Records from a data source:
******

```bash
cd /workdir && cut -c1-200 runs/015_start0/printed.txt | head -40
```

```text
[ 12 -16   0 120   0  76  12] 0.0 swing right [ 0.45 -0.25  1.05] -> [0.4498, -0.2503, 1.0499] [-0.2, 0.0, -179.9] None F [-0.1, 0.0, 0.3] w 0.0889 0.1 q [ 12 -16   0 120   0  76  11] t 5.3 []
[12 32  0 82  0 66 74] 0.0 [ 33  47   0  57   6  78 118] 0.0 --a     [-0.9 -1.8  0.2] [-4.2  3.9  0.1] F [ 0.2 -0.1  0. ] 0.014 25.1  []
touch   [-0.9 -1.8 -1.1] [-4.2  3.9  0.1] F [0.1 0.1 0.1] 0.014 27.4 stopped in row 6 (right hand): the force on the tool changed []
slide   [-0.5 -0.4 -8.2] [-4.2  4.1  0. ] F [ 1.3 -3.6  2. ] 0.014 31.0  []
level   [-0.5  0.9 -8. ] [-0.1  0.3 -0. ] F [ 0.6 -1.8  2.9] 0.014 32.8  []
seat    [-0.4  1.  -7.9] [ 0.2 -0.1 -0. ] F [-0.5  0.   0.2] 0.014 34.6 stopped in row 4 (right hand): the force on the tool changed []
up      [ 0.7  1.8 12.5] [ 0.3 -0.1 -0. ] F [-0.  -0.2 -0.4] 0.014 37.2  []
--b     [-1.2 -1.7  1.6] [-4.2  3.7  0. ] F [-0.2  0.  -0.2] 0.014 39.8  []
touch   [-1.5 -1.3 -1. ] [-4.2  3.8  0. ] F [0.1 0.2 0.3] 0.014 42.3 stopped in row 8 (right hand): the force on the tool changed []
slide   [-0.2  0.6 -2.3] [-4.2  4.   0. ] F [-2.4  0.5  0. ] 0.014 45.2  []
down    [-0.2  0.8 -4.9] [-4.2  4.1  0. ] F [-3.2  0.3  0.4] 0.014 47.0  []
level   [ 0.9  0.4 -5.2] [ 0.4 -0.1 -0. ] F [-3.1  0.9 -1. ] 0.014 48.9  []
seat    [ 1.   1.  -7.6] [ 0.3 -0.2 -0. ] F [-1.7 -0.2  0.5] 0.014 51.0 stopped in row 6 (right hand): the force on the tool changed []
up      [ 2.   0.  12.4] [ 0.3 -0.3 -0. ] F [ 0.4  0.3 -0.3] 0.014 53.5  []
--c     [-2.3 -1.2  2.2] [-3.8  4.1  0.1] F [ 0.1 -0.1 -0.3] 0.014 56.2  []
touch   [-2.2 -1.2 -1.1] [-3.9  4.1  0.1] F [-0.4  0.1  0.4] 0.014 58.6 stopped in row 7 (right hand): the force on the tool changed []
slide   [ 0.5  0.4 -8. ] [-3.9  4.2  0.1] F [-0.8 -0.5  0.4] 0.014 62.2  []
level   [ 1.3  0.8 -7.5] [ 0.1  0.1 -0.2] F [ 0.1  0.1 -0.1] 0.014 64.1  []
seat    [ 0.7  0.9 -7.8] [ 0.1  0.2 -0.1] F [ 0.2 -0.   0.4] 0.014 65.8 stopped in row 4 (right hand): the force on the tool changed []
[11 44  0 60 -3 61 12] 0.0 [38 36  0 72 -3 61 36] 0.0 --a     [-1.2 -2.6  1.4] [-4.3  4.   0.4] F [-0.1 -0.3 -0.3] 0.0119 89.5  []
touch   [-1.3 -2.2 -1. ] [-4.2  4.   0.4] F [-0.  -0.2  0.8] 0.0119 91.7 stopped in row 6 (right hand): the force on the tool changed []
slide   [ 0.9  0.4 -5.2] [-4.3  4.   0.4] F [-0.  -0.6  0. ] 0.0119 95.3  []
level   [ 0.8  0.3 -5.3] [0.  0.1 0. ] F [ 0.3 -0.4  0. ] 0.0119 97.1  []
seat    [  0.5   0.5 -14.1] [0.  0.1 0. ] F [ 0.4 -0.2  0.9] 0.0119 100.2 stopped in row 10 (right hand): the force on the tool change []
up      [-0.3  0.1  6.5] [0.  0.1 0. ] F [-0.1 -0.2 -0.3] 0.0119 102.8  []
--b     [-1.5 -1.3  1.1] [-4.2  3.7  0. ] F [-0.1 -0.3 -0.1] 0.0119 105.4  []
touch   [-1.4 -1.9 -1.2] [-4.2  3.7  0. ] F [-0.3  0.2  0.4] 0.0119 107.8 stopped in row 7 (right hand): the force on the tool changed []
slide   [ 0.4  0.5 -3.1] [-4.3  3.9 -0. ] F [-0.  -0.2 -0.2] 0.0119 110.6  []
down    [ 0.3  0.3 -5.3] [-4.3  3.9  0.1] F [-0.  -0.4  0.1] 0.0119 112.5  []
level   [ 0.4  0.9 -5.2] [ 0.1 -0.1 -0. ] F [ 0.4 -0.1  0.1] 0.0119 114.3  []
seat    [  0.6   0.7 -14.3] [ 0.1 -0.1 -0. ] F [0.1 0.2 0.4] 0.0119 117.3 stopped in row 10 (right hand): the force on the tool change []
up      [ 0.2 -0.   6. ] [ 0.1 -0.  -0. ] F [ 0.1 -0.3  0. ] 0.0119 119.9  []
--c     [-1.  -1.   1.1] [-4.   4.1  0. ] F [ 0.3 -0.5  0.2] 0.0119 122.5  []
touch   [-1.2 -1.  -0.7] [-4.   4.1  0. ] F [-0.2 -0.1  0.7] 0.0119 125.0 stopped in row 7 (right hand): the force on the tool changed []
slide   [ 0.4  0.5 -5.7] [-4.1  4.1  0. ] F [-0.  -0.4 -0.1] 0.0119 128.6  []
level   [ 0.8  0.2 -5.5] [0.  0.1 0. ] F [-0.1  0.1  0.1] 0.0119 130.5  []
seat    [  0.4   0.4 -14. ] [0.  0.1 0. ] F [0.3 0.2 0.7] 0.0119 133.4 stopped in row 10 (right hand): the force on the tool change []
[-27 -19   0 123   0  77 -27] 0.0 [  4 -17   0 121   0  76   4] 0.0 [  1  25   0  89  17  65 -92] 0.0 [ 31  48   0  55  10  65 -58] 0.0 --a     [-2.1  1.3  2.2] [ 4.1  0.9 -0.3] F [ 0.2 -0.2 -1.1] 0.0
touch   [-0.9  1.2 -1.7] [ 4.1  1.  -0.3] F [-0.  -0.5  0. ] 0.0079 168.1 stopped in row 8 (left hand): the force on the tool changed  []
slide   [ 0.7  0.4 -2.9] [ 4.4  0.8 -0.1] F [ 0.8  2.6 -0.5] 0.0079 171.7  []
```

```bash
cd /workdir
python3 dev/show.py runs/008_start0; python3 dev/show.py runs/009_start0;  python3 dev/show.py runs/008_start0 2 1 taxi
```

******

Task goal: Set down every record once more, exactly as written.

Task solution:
```bash
cd /workdir && cut -c1-200 runs/015_start0/printed.txt | head -40
```

```text
[ 12 -16   0 120   0  76  12] 0.0 swing right [ 0.45 -0.25  1.05] -> [0.4498, -0.2503, 1.0499] [-0.2, 0.0, -179.9] None F [-0.1, 0.0, 0.3] w 0.0889 0.1 q [ 12 -16   0 120   0  76  11] t 5.3 []
[12 32  0 82  0 66 74] 0.0 [ 33  47   0  57   6  78 118] 0.0 --a     [-0.9 -1.8  0.2] [-4.2  3.9  0.1] F [ 0.2 -0.1  0. ] 0.014 25.1  []
touch   [-0.9 -1.8 -1.1] [-4.2  3.9  0.1] F [0.1 0.1 0.1] 0.014 27.4 stopped in row 6 (right hand): the force on the tool changed []
slide   [-0.5 -0.4 -8.2] [-4.2  4.1  0. ] F [ 1.3 -3.6  2. ] 0.014 31.0  []
level   [-0.5  0.9 -8. ] [-0.1  0.3 -0. ] F [ 0.6 -1.8  2.9] 0.014 32.8  []
seat    [-0.4  1.  -7.9] [ 0.2 -0.1 -0. ] F [-0.5  0.   0.2] 0.014 34.6 stopped in row 4 (right hand): the force on the tool changed []
up      [ 0.7  1.8 12.5] [ 0.3 -0.1 -0. ] F [-0.  -0.2 -0.4] 0.014 37.2  []
--b     [-1.2 -1.7  1.6] [-4.2  3.7  0. ] F [-0.2  0.  -0.2] 0.014 39.8  []
touch   [-1.5 -1.3 -1. ] [-4.2  3.8  0. ] F [0.1 0.2 0.3] 0.014 42.3 stopped in row 8 (right hand): the force on the tool changed []
slide   [-0.2  0.6 -2.3] [-4.2  4.   0. ] F [-2.4  0.5  0. ] 0.014 45.2  []
down    [-0.2  0.8 -4.9] [-4.2  4.1  0. ] F [-3.2  0.3  0.4] 0.014 47.0  []
level   [ 0.9  0.4 -5.2] [ 0.4 -0.1 -0. ] F [-3.1  0.9 -1. ] 0.014 48.9  []
seat    [ 1.   1.  -7.6] [ 0.3 -0.2 -0. ] F [-1.7 -0.2  0.5] 0.014 51.0 stopped in row 6 (right hand): the force on the tool changed []
up      [ 2.   0.  12.4] [ 0.3 -0.3 -0. ] F [ 0.4  0.3 -0.3] 0.014 53.5  []
--c     [-2.3 -1.2  2.2] [-3.8  4.1  0.1] F [ 0.1 -0.1 -0.3] 0.014 56.2  []
touch   [-2.2 -1.2 -1.1] [-3.9  4.1  0.1] F [-0.4  0.1  0.4] 0.014 58.6 stopped in row 7 (right hand): the force on the tool changed []
slide   [ 0.5  0.4 -8. ] [-3.9  4.2  0.1] F [-0.8 -0.5  0.4] 0.014 62.2  []
level   [ 1.3  0.8 -7.5] [ 0.1  0.1 -0.2] F [ 0.1  0.1 -0.1] 0.014 64.1  []
seat    [ 0.7  0.9 -7.8] [ 0.1  0.2 -0.1] F [ 0.2 -0.   0.4] 0.014 65.8 stopped in row 4 (right hand): the force on the tool changed []
[11 44  0 60 -3 61 12] 0.0 [38 36  0 72 -3 61 36] 0.0 --a     [-1.2 -2.6  1.4] [-4.3  4.   0.4] F [-0.1 -0.3 -0.3] 0.0119 89.5  []
touch   [-1.3 -2.2 -1. ] [-4.2  4.   0.4] F [-0.  -0.2  0.8] 0.0119 91.7 stopped in row 6 (right hand): the force on the tool changed []
slide   [ 0.9  0.4 -5.2] [-4.3  4.   0.4] F [-0.  -0.6  0. ] 0.0119 95.3  []
level   [ 0.8  0.3 -5.3] [0.  0.1 0. ] F [ 0.3 -0.4  0. ] 0.0119 97.1  []
seat    [  0.5   0.5 -14.1] [0.  0.1 0. ] F [ 0.4 -0.2  0.9] 0.0119 100.2 stopped in row 10 (right hand): the force on the tool change []
up      [-0.3  0.1  6.5] [0.  0.1 0. ] F [-0.1 -0.2 -0.3] 0.0119 102.8  []
--b     [-1.5 -1.3  1.1] [-4.2  3.7  0. ] F [-0.1 -0.3 -0.1] 0.0119 105.4  []
touch   [-1.4 -1.9 -1.2] [-4.2  3.7  0. ] F [-0.3  0.2  0.4] 0.0119 107.8 stopped in row 7 (right hand): the force on the tool changed []
slide   [ 0.4  0.5 -3.1] [-4.3  3.9 -0. ] F [-0.  -0.2 -0.2] 0.0119 110.6  []
down    [ 0.3  0.3 -5.3] [-4.3  3.9  0.1] F [-0.  -0.4  0.1] 0.0119 112.5  []
level   [ 0.4  0.9 -5.2] [ 0.1 -0.1 -0. ] F [ 0.4 -0.1  0.1] 0.0119 114.3  []
seat    [  0.6   0.7 -14.3] [ 0.1 -0.1 -0. ] F [0.1 0.2 0.4] 0.0119 117.3 stopped in row 10 (right hand): the force on the tool change []
up      [ 0.2 -0.   6. ] [ 0.1 -0.  -0. ] F [ 0.1 -0.3  0. ] 0.0119 119.9  []
--c     [-1.  -1.   1.1] [-4.   4.1  0. ] F [ 0.3 -0.5  0.2] 0.0119 122.5  []
touch   [-1.2 -1.  -0.7] [-4.   4.1  0. ] F [-0.2 -0.1  0.7] 0.0119 125.0 stopped in row 7 (right hand): the force on the tool changed []
slide   [ 0.4  0.5 -5.7] [-4.1  4.1  0. ] F [-0.  -0.4 -0.1] 0.0119 128.6  []
level   [ 0.8  0.2 -5.5] [0.  0.1 0. ] F [-0.1  0.1  0.1] 0.0119 130.5  []
seat    [  0.4   0.4 -14. ] [0.  0.1 0. ] F [0.3 0.2 0.7] 0.0119 133.4 stopped in row 10 (right hand): the force on the tool change []
[-27 -19   0 123   0  77 -27] 0.0 [  4 -17   0 121   0  76   4] 0.0 [  1  25   0  89  17  65 -92] 0.0 [ 31  48   0  55  10  65 -58] 0.0 --a     [-2.1  1.3  2.2] [ 4.1  0.9 -0.3] F [ 0.2 -0.2 -1.1] 0.0
touch   [-0.9  1.2 -1.7] [ 4.1  1.  -0.3] F [-0.  -0.5  0. ] 0.0079 168.1 stopped in row 8 (left hand): the force on the tool changed  []
slide   [ 0.7  0.4 -2.9] [ 4.4  0.8 -0.1] F [ 0.8  2.6 -0.5] 0.0079 171.7  []
```

```bash
cd /workdir
python3 dev/show.py runs/008_start0; python3 dev/show.py runs/009_start0;  python3 dev/show.py runs/008_start0 2 1 taxi
```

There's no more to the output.